Le texte préconise donc « un transfert de compétences à l’UE lorsque cela s’avère utile », y compris la prise de décision à la majorité pour remplacer l’unanimité en matière de politique étrangère et de sécurité de l’Union.

Toutefois, face aux menaces très concrètes que fait peser la Russie sur la sécurité, la nouvelle proposition abandonne également les visions à long terme, comme la création d’une armée européenne, au profit d’objectifs à plus court terme, comme le fait de combler « les graves lacunes capacitaires […] par des projets communs de défense européenne sur une période de dix ans ».

En ce qui concerne la politique fiscale et migratoire, la CDU reste conservatrice, puisque le document prend clairement position contre la dette commune de l’UE et contre une politique migratoire radicale, du genre de l’accord entre le Rwanda et le Royaume-Uni, qui verrait les personnes ayant le droit d’asile accueillies dans des pays tiers en dehors de l’UE.
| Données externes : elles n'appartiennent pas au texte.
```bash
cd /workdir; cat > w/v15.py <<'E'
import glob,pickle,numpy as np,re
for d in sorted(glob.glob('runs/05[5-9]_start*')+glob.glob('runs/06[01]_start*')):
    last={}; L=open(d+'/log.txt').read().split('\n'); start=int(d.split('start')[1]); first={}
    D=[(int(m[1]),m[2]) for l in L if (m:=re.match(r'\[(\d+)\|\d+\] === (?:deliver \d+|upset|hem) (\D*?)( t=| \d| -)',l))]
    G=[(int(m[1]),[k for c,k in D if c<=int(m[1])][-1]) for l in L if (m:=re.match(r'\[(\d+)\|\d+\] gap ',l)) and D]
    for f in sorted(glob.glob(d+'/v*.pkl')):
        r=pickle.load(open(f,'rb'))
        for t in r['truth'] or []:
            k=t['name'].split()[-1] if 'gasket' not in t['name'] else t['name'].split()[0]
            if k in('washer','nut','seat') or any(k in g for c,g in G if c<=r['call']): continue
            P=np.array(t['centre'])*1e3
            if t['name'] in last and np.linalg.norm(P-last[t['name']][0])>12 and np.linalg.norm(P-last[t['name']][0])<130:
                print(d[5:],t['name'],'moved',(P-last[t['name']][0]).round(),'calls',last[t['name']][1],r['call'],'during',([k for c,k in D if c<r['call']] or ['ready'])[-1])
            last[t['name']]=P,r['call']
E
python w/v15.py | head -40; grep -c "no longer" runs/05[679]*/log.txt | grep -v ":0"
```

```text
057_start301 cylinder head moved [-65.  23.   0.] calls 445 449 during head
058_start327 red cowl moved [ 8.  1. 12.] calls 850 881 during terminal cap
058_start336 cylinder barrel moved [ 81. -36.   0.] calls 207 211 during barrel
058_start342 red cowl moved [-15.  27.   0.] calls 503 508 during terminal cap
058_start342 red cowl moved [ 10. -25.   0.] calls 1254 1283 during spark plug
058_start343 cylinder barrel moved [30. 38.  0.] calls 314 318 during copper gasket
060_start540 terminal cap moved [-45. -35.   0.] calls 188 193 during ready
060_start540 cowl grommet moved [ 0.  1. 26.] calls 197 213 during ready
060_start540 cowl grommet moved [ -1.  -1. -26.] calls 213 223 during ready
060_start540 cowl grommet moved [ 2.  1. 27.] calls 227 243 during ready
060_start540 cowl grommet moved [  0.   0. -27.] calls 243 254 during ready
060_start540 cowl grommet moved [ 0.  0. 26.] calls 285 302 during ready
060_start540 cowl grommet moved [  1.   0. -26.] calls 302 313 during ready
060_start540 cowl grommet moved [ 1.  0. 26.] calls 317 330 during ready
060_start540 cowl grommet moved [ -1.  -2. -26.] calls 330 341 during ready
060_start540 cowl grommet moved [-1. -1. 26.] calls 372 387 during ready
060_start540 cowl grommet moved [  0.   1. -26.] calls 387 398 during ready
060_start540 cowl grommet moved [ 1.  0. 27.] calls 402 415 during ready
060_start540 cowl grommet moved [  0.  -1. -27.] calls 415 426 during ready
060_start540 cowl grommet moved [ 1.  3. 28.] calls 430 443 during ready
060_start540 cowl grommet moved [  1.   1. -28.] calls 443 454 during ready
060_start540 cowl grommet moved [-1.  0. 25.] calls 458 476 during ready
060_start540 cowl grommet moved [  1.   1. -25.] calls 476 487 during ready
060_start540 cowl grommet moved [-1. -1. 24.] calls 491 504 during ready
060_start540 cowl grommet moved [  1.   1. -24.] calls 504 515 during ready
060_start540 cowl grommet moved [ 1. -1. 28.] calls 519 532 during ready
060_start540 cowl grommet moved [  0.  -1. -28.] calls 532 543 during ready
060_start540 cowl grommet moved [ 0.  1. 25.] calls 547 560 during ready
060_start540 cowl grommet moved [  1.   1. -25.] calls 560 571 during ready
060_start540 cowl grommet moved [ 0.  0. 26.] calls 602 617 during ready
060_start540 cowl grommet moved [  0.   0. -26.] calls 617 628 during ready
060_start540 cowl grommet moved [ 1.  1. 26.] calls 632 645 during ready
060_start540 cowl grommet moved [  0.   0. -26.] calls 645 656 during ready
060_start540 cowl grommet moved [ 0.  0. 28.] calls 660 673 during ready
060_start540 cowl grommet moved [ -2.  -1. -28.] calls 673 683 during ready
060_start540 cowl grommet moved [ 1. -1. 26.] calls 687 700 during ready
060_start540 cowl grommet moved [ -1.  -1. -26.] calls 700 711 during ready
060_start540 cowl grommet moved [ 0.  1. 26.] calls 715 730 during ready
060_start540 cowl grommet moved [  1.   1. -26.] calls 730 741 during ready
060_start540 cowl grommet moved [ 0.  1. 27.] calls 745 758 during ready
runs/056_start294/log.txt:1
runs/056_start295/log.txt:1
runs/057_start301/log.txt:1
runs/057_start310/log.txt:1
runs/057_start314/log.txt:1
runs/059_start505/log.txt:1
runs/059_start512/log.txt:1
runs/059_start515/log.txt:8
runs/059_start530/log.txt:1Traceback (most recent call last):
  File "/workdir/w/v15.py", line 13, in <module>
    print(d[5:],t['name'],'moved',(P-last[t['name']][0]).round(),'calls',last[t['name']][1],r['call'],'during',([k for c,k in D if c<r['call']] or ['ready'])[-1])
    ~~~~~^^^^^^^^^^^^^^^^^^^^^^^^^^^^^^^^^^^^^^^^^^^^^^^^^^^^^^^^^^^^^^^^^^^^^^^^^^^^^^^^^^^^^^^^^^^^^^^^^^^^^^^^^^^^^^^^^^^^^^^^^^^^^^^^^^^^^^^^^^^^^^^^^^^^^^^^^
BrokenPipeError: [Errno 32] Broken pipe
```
Le parti étant actuellement en tête des sondages en Allemagne, la CDU envisage de revenir au pouvoir deux ans après le départ de l’ancienne chancelière Angela Merkel.

« La CDU allemande est prête à gouverner à nouveau », a déclaré Carsten Linnemann, secrétaire général de la CDU qui a présidé le processus d’élaboration du manifeste, lors de la présentation de la proposition lundi, ajoutant qu’en cas d’élections générales anticipées, la CDU serait prête.

Le projet de manifeste devrait être amendé et voté par la direction du parti et la conférence du parti l’année prochaine.